Background information
- Born: Troy, New York
- Genres: Punk rock, surf punk, surf
- Occupations: Musician, songwriter, guitarist
- Instrument: Guitar
- Years active: 1995–present
- Labels: DeFi Records, Dead End Records (DER)
- Website: laramiedean.com

= Laramie Dean =

Laramie Dean (born January 12, 1971) is an American guitarist.

==Biography==
Dean was born in Troy, New York, and grew up on the Hudson River. In 1995 he moved to Portsmouth, New Hampshire.

Dean began playing at the Elvis Room, and recording with Jim Tierny, as well as Joe King a.k.a. Joe Queer of New Hampshire pop punk band The Queers. At his first show at the Elvis Room, Dean met Tamara Collins. Collins gave Dean extensive airplay on her punk rock radio show "No Rules" which aired on New Hampshire's college radio station 91.3 WUNH.

In 1999, Dean released his first 7-inch EP titled "Listen to Laramie Dean ...you can almost smell the rubber burn!" One of the songs on this EP was also featured on the "Food Not Bombs" benefit compilation for Amnesty International, which also included tracks from The Unseen, The Ducky Boys and Anti-Flag.

In June 2007, Dean recorded his only full-length LP, "Laramie Dean Plays Surf Riot!" in Miami Florida, which was released at the Misfits' 30th anniversary tour.

In January 2008, Dean relocated to Los Angeles and made his first L.A. appearance at Largo with his friend, comedian and author Greg Behrendt. Backing Dean was Behrendt's band, The Reigning Monarchs. A month later, Dean toured with Mike Palm and his band Agent Orange.

In July 2010, Dean began his first solo national headlining tour (from San Diego through Seattle and as far east as Ft. Lauderdale), joined with former Aggrolite member Korey "Kingston" Horn (drums), Jeff Bennet (saxophone) and Galaxia Records surf jazz musicians The Mattson 2 (bass/keyboards).

In September 2010, Dean completed a second US tour as a three-piece band beginning in Florida and ending in New Mexico, with "King of the Surf Guitar" Dick Dale's 18-year-old son Jimmy Dale on drums and newcomer Trevor Lucca on bass guitar.

January 2011 saw Dean completing just over 400 shows with the aforementioned Agent Orange, touring the US, Canada, Europe and the UK.

In June 2011, Laramie embarked on a rare national tour with Dick Dale himself, beginning with their first appearance together at Tucson's The Hut.
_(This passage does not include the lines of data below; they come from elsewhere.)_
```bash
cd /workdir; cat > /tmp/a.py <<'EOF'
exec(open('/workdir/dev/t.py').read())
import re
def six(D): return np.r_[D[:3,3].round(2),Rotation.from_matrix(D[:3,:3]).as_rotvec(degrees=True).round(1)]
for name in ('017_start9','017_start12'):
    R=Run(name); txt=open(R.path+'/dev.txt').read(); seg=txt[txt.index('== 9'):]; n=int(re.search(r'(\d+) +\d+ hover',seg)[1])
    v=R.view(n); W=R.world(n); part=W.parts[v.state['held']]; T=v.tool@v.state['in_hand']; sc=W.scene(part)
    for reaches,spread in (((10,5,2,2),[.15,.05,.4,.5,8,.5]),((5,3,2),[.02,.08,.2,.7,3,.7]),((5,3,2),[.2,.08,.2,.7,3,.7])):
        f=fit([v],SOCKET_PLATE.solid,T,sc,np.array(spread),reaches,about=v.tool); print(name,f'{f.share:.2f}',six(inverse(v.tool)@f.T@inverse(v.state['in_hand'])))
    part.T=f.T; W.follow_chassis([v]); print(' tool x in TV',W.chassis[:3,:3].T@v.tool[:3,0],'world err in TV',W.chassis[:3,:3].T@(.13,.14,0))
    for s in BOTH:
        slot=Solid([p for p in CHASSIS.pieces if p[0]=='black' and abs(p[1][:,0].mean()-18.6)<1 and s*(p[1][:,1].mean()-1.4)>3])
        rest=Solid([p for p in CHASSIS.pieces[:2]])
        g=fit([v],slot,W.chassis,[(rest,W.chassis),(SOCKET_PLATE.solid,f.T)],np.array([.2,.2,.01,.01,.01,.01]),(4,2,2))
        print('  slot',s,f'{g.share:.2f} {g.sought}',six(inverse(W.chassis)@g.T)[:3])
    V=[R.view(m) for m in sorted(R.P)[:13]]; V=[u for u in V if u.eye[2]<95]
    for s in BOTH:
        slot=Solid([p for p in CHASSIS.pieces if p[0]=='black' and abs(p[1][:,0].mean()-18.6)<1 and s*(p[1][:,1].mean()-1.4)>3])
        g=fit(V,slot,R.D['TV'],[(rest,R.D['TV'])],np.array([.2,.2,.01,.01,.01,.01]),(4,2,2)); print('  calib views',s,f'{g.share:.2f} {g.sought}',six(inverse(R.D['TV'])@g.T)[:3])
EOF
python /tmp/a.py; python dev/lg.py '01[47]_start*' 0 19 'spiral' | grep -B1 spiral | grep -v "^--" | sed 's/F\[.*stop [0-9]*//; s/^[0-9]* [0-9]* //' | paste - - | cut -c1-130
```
Joined again by Dale's son Jimmy on drums, and Trevor Lucca on bass, Dean's act is rounded out with latest newcomer, Japanese import Hideki Ikeura on trumpet and keys.

On October 20, 2012, Dean made a last-minute appearance closing out the first day of the Arizona Taco Festival. Dean was backed by Phoenix retro-surf-instrumental band, The Amazing Coconauts, as drummer Jimmy Dale was missing following a brief run-in with the law. Los Angeles bassist, Danny Servo, performed a few songs standing in for Dean's bassist Lucca, who was also unavailable for the late-notice show.

In 2013, Dean did another US tour with Jimmy Dale, Trevor Lucca, and Alex Lewis. On this tour, Trevor Lucca's other band, Hardship Anchors were support.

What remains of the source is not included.